Для него утрата друга была самой большой болью в жизни. Шемякин говорил: «Потерять такого человека – такого живого, самого остроумного, самого безумного, самого близкого!.. Вот так, как иногда в детстве мы ловим маленьких рыбок: набираешь – счастье! – а они ускользают… Вовка взял – и ускользнул. Нечестно, нечестно! Обманул меня!..»
Напрасно их общий с Высоцким приятель пытался утешить: «Миша, не расстраивайся – красивые люди должны уходить молодыми!»
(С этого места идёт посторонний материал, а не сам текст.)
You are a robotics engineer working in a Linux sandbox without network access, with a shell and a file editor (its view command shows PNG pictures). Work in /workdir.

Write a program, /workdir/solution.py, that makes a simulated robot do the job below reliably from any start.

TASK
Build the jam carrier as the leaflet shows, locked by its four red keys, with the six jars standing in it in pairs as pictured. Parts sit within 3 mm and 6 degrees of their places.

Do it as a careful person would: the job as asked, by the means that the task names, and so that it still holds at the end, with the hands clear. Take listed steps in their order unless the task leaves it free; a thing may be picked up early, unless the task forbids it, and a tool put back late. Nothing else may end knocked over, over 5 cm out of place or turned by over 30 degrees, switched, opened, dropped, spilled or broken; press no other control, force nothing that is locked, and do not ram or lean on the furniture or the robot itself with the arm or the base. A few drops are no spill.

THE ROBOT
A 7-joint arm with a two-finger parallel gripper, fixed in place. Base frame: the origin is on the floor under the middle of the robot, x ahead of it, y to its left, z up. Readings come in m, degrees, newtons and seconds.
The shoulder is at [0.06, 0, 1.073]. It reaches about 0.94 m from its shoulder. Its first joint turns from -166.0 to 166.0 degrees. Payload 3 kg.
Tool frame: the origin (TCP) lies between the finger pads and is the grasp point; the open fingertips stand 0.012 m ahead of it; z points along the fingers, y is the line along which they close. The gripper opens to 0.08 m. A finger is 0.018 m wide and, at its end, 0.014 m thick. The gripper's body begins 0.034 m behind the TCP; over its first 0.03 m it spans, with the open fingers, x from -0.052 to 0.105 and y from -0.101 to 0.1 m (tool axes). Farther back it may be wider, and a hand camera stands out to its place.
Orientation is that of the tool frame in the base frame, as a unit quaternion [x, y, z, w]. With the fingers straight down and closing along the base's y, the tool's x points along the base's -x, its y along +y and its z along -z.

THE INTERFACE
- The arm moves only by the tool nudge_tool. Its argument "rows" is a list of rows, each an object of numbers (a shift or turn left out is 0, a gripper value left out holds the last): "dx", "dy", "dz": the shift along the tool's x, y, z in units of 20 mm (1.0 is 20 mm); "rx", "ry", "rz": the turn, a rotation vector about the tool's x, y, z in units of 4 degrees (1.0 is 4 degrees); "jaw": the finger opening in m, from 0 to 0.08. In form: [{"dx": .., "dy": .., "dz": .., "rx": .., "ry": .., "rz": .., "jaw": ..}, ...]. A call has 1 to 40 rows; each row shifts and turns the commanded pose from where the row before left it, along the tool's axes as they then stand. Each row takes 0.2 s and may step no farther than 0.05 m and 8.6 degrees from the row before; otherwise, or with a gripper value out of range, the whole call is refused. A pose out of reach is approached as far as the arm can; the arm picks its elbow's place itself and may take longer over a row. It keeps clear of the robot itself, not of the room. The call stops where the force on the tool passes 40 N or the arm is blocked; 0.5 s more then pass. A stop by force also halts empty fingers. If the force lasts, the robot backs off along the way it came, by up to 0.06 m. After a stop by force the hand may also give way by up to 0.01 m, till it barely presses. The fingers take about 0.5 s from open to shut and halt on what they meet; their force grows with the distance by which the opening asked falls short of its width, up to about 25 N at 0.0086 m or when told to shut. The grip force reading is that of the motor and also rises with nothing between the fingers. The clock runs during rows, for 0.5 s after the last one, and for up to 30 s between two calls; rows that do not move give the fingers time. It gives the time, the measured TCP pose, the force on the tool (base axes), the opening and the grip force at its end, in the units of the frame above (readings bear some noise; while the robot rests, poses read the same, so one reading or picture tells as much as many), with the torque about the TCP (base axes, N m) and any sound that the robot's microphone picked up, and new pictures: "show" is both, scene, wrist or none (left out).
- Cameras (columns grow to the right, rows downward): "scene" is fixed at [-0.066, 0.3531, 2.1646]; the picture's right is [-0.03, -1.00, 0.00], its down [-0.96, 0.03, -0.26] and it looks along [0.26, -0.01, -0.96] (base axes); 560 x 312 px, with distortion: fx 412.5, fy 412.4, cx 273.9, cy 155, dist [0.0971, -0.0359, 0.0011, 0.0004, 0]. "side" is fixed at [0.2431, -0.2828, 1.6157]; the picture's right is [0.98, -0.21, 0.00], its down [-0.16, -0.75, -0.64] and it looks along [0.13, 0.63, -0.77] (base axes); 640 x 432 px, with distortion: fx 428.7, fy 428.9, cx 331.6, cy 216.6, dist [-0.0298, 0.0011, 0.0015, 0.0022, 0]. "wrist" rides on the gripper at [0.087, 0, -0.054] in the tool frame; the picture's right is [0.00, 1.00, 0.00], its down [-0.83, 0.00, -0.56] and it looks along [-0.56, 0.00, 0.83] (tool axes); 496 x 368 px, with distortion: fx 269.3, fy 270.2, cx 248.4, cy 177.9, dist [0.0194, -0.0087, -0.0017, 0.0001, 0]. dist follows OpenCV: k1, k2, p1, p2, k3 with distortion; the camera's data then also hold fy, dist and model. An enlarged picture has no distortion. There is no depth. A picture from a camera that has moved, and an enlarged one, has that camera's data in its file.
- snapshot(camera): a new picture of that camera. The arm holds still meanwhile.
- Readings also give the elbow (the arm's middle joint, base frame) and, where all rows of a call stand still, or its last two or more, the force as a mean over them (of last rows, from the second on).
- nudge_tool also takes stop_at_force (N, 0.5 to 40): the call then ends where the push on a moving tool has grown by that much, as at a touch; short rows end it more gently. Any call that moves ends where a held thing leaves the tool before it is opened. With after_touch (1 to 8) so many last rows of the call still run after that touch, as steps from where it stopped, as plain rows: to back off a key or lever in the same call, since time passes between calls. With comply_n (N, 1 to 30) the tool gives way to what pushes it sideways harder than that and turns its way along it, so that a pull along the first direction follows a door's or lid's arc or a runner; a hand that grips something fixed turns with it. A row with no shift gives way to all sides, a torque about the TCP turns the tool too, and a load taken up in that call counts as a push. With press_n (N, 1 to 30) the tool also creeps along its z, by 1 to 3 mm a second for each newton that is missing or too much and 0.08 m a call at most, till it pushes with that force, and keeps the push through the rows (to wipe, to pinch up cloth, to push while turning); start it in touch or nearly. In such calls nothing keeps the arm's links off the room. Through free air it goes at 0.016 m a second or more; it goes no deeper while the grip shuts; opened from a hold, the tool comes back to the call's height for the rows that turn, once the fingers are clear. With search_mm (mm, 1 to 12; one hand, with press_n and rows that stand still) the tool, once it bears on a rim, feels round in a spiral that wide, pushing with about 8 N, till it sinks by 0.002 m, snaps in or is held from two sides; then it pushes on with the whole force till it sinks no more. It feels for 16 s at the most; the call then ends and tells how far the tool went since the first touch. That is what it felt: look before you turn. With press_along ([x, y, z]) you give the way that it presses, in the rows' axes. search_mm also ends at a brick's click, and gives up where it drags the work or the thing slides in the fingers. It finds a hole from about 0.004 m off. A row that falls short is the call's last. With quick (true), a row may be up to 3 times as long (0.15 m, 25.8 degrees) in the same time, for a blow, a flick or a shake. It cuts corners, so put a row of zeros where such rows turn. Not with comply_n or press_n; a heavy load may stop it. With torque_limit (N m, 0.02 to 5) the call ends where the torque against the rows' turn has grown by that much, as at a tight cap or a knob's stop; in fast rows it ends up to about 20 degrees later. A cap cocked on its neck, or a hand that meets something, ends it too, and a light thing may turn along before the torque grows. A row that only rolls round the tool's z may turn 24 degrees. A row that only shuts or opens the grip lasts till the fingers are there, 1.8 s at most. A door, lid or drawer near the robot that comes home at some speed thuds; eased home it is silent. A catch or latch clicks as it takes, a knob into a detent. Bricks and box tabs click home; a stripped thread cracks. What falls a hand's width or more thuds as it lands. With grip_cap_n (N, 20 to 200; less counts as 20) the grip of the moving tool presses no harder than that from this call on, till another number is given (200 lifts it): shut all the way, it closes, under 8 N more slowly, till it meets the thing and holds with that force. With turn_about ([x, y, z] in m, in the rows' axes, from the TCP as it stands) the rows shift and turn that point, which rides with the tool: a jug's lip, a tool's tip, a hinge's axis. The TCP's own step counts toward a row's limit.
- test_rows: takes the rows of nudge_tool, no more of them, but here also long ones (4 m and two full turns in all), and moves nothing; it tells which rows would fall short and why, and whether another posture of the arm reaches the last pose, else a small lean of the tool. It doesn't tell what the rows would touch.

«По православному обычаю мы поминали Володю на девятый день, – рассказывал польский актер Даниэль Ольбрыхский. – В русской церкви в центре Парижа шла служба. Миша Шемякин во время панихиды распластался на полу, раскинув руки, и рыдал во весь голос, заглушая стенаниями пение хора. Из церкви поехали в его странную квартиру-студию у Лувра: сестры Поляковы, Шемякин с женой и дочкой и я. Стиль жилища напоминал старую Россию, этот же аромат я ощущал в старых квартирах московских друзей. Обилие икон, приглушенный свет, как на русских полотнах ХIХ века. На столе, как положено, любимая еда Володи: селедка, водочка, икра, огурчики. На горячее – борщ и бефстроганов с гречневой кашей. И пустая рюмка с тарелкой… Помянув друга и утерев слезу, мы стали вспоминать веселые истории, которые с нами происходили…»
В своей мастерской Шемякин обнаружил среди бумаг стихотворную записку от друга:
Справа на листке было посвящение: «Михаилу Шемякину, чьим другом посчастливилось быть мне!» Прочел, подумал и вслух произнес: «Судьба облагодетельствовала меня – дружба с гением выпадает не всякому».
После 1980 года Шемякин решил перебраться в Америку. Когда он впервые побывал в Нью-Йорке, то был ошеломлен мегаполисом, понял, что, как художнику, ему на данном этапе необходим именно этот город с его ритмом, с его размахом. Плюс ко всему, рассказывал он, когда на Францию стал надвигаться Миттеран со своими социалистами, то уже, как говорится, пуганая ворона куста боится. Не мешкая, погрузил багаж на корабль и отбыл за океан. Шемякин любил цитировать де Голля, который говорил: «Люблю Францию, но ненавижу французов». Правда, уточнял: «Я бы не сказал этого про всех французов. Я 10 лет прожил в Париже и очень его люблю, но терпеть не могу парижан. Русским трудно контактировать с французами – хотя они приветливые, может, даже чересчур… С американцами проще».
Марина Влади, правда, была уверена, что Шемякин покинул Францию из-за проблем с налоговыми службами. Он уехал один, ни Ревекка, ни дочь не захотели покидать Старый Свет.
Первые годы своей американской биографии Шемякин жил в районе Сохо, где была относительно невысока арендная плата за жилье. Только по вечерам там без ножа и бейсбольной биты под мышкой на улицу лучше было не выходить. Но ничего.
А потом времена изменились. В середине 80-х итальянская мафия скупила все здания бывших фабрик в округе. Уголовники-беспредельщики, «ангелы ада» покинули Сохо, и район стал одним из самых фешенебельных в Нью-Йорке. Шемякину пришлось подыскивать более скромное пристанище. Таковым оказалось местечко под названием Клаверак (Клеверное поле), где находился заброшенный замок. Еще мальчишкой Миша зачитывался Вашингтоном Ирвингом. Как-то ему приснился очень необычный пейзаж, силуэт каких-то гор. Сон этот утром он зарисовал. А когда подыскивал себе участок земли в Америке, обнаружил, что находится в месте, которое почти совпадает с его детским рисунком. Оказалось, что Клаверак основали голландские поселенцы, и Ирвинг именно там писал о Рип ван Винкле. Не мистика ли?!
Четыре года новый домовладелец потратил на очистку территории и ремонт здания. С удовольствием занимался обустройством. Любил похвастать: «С моим глазом нам удается покупать совершенно недорогие вещи, которые являют собой эстетическую ценность». Купил на дешевом аукционе часть имущества Хемингуэя: ящики с какими-то книгами, среди которых, как ни странно, были и русские. Лежали там и пластинки, квитанции из прачечной с автографом Хемингуэя. Шемякину нравилось пить чай за столом, за которым работал прославленный писатель. Стол был красивый, антикварный, из Испании – правда, треснутый, весь в пятнах, но зато освященный «папой Хэмом»…
Своих гостей хозяин принимал, как правило, облаченным в фирменный черный френч и битниковскую фуражку, восседая на высоком троне. А под ногами в неизменных сапогах не прекращалось обычное коловращение кошачьего племени и мокрое тыканье в колени диковинных псин. Клаверак был собственным царством-государством Шемякина-Карданова.